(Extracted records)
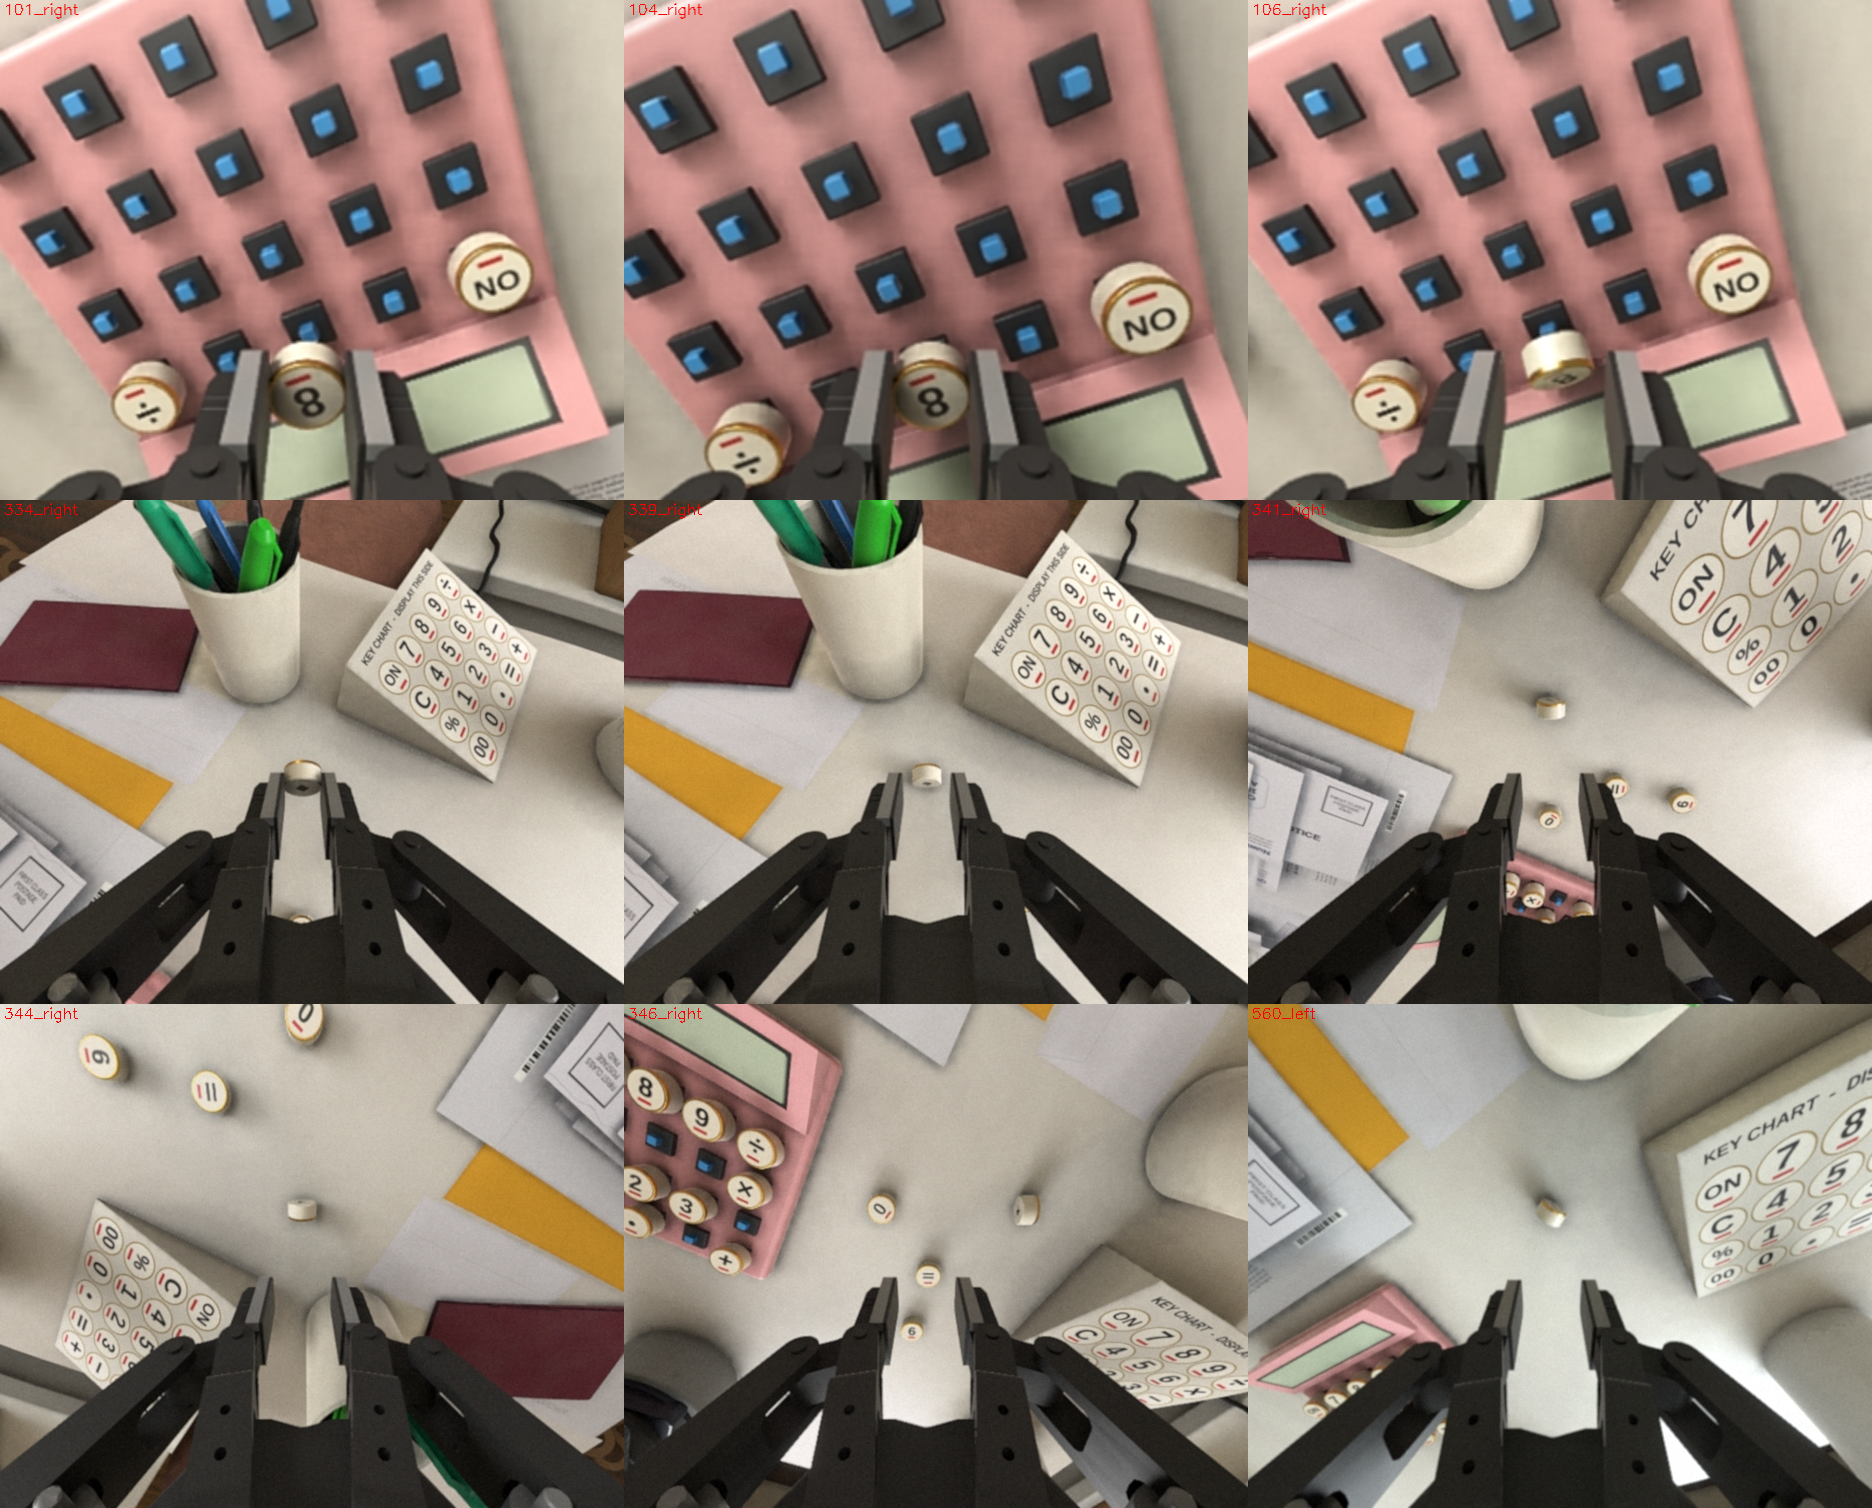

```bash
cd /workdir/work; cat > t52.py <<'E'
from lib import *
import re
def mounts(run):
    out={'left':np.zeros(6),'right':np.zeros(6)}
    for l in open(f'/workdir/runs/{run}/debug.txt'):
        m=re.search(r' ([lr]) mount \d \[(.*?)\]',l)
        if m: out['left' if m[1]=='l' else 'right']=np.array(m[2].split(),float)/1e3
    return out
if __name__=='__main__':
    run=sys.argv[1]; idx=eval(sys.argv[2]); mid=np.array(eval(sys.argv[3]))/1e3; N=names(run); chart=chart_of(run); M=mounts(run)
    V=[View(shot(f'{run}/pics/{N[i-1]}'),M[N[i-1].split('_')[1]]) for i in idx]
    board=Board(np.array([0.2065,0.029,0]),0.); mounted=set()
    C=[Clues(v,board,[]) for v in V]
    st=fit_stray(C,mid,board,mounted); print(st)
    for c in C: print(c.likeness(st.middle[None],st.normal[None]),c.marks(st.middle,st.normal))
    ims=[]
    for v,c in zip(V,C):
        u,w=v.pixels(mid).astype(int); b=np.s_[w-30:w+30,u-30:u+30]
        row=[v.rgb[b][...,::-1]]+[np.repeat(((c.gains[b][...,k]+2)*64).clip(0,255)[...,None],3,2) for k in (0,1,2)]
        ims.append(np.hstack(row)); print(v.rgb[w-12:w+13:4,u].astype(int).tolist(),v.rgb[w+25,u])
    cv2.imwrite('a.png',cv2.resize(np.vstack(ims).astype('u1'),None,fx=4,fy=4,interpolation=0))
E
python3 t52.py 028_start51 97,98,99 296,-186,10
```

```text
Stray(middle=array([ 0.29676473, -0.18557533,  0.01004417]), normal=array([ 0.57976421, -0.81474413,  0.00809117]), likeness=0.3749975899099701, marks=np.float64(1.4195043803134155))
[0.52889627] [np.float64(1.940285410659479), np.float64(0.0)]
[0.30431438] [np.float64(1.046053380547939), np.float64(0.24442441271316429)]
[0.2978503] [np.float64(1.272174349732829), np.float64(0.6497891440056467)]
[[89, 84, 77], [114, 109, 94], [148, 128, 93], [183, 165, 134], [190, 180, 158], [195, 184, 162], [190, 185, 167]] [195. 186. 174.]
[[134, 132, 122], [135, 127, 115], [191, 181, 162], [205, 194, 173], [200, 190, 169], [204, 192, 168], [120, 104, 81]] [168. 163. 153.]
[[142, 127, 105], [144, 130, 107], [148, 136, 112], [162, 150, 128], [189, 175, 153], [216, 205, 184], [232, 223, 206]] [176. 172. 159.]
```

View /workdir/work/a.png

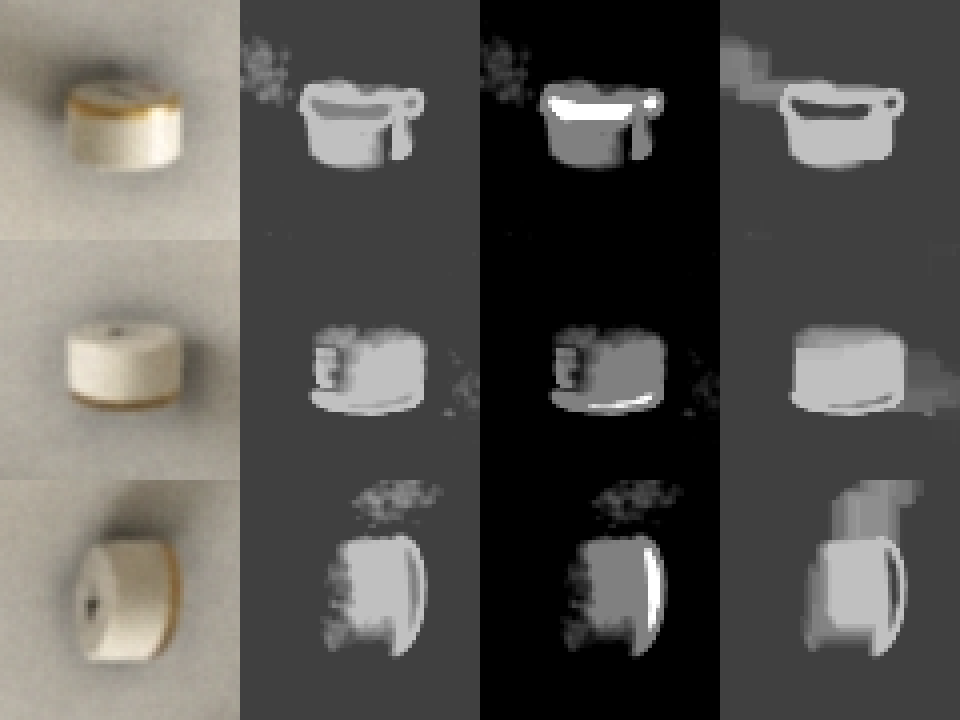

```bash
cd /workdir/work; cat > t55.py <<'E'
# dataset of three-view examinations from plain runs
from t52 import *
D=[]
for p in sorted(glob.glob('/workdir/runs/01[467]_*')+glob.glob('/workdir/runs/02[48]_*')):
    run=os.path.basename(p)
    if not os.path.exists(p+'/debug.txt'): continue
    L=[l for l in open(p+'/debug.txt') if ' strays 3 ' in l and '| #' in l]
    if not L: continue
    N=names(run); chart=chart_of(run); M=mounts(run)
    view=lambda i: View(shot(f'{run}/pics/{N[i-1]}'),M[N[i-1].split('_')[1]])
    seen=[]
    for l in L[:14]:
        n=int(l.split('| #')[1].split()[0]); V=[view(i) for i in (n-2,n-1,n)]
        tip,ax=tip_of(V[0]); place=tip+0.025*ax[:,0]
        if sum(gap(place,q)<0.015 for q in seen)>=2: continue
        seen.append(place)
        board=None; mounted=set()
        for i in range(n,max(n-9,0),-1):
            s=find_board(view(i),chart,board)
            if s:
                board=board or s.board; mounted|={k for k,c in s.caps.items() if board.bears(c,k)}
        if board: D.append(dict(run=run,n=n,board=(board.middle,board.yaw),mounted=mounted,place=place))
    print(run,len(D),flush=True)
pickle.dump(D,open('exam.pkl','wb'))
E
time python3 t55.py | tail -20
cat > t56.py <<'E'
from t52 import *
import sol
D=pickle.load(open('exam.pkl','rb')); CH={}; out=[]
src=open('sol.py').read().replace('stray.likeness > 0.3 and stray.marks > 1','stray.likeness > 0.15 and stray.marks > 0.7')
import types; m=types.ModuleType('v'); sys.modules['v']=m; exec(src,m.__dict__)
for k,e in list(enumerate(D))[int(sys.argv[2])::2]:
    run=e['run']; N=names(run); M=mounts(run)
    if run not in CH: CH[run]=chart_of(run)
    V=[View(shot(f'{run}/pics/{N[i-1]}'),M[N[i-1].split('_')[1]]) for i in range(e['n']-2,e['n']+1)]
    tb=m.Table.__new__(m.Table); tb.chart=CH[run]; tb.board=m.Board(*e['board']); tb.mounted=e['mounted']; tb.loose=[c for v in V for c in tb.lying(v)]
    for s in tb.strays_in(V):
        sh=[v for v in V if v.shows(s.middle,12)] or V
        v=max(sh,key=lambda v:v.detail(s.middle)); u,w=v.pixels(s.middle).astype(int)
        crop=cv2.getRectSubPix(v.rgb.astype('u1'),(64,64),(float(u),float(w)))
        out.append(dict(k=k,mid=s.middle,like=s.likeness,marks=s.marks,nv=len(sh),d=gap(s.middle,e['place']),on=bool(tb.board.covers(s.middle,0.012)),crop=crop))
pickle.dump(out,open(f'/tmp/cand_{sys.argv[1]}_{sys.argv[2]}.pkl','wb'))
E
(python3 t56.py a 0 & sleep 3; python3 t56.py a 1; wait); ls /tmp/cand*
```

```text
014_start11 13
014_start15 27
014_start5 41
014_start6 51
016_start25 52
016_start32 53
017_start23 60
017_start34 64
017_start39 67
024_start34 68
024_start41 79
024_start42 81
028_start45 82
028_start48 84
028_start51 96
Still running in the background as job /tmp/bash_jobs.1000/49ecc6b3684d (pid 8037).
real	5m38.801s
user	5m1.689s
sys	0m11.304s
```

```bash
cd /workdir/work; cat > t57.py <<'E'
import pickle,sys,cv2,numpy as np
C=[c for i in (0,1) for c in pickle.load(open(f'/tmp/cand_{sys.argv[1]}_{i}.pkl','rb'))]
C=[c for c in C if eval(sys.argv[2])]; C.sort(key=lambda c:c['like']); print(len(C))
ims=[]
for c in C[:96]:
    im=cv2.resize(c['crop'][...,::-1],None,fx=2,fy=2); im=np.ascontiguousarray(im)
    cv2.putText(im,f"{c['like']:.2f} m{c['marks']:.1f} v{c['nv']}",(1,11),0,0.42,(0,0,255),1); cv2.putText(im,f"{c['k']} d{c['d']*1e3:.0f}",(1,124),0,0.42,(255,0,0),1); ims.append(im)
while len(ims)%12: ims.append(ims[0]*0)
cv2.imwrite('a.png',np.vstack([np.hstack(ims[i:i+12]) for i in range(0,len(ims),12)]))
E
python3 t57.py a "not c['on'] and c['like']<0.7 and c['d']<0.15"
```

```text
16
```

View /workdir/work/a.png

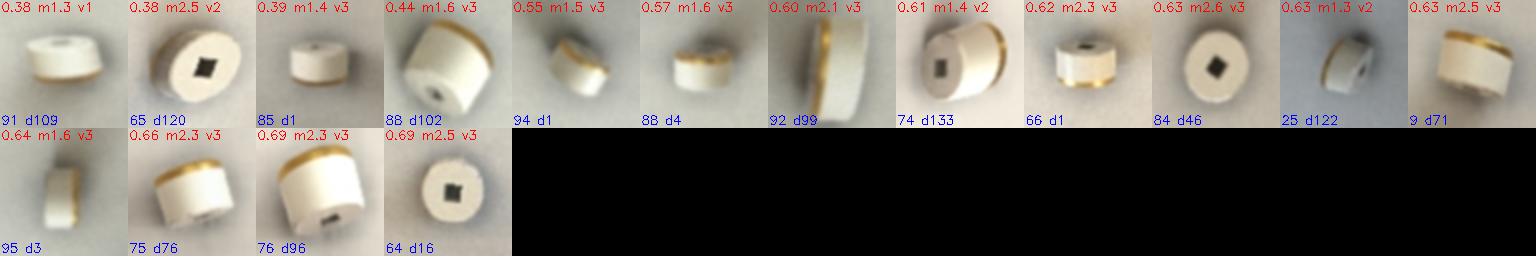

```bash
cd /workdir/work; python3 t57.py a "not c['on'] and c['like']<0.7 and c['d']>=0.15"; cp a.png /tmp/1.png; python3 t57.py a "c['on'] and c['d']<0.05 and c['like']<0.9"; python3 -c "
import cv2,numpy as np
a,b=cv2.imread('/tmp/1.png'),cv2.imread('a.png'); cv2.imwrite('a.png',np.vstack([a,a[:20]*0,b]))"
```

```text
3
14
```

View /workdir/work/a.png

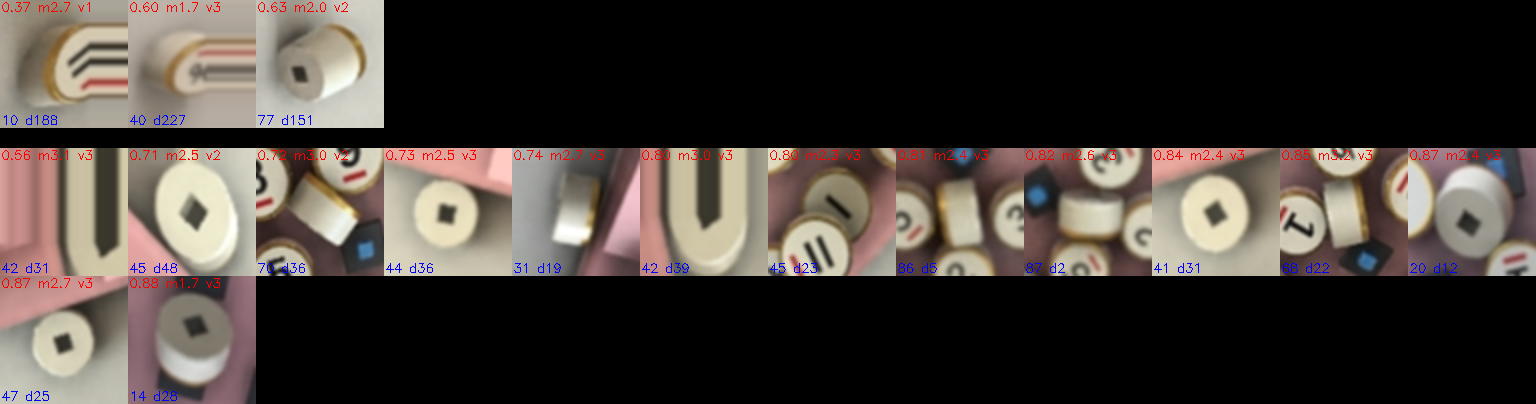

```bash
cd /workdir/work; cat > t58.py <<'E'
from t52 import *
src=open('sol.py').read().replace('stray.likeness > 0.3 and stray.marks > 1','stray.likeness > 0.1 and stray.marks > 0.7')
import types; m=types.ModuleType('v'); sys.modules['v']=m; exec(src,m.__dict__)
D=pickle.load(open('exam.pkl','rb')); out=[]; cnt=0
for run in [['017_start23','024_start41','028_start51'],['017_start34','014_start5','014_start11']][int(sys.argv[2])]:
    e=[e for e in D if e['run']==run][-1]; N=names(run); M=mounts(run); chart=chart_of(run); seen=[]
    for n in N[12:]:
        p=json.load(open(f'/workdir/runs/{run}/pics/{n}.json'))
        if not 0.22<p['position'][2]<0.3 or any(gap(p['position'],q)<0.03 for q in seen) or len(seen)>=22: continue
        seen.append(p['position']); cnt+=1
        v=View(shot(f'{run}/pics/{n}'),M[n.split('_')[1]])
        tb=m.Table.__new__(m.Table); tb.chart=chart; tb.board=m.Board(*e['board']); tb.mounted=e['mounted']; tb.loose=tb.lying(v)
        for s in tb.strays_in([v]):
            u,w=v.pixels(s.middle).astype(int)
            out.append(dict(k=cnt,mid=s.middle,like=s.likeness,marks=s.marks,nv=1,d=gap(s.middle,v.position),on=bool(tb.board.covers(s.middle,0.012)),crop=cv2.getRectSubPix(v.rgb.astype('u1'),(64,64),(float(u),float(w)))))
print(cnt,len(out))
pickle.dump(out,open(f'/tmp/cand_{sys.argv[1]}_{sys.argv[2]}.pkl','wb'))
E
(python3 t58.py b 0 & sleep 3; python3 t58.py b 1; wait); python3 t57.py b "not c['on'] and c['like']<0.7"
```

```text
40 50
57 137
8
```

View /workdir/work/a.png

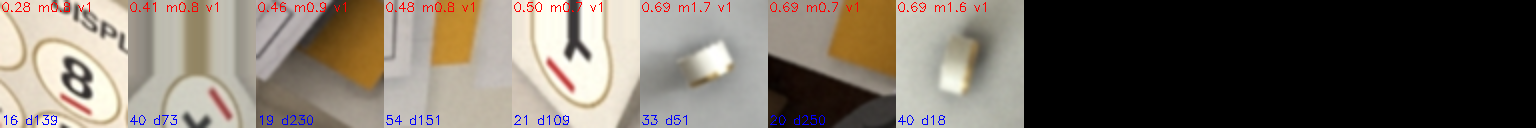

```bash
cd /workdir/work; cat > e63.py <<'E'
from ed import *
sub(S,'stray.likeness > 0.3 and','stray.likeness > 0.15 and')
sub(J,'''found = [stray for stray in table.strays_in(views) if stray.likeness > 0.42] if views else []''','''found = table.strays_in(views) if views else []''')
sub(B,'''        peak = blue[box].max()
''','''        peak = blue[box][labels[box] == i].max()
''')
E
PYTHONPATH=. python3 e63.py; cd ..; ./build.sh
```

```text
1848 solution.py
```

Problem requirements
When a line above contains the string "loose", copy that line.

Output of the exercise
    tb=m.Table.__new__(m.Table); tb.chart=CH[run]; tb.board=m.Board(*e['board']); tb.mounted=e['mounted']; tb.loose=[c for v in V for c in tb.lying(v)]
        tb=m.Table.__new__(m.Table); tb.chart=chart; tb.board=m.Board(*e['board']); tb.mounted=e['mounted']; tb.loose=tb.lying(v)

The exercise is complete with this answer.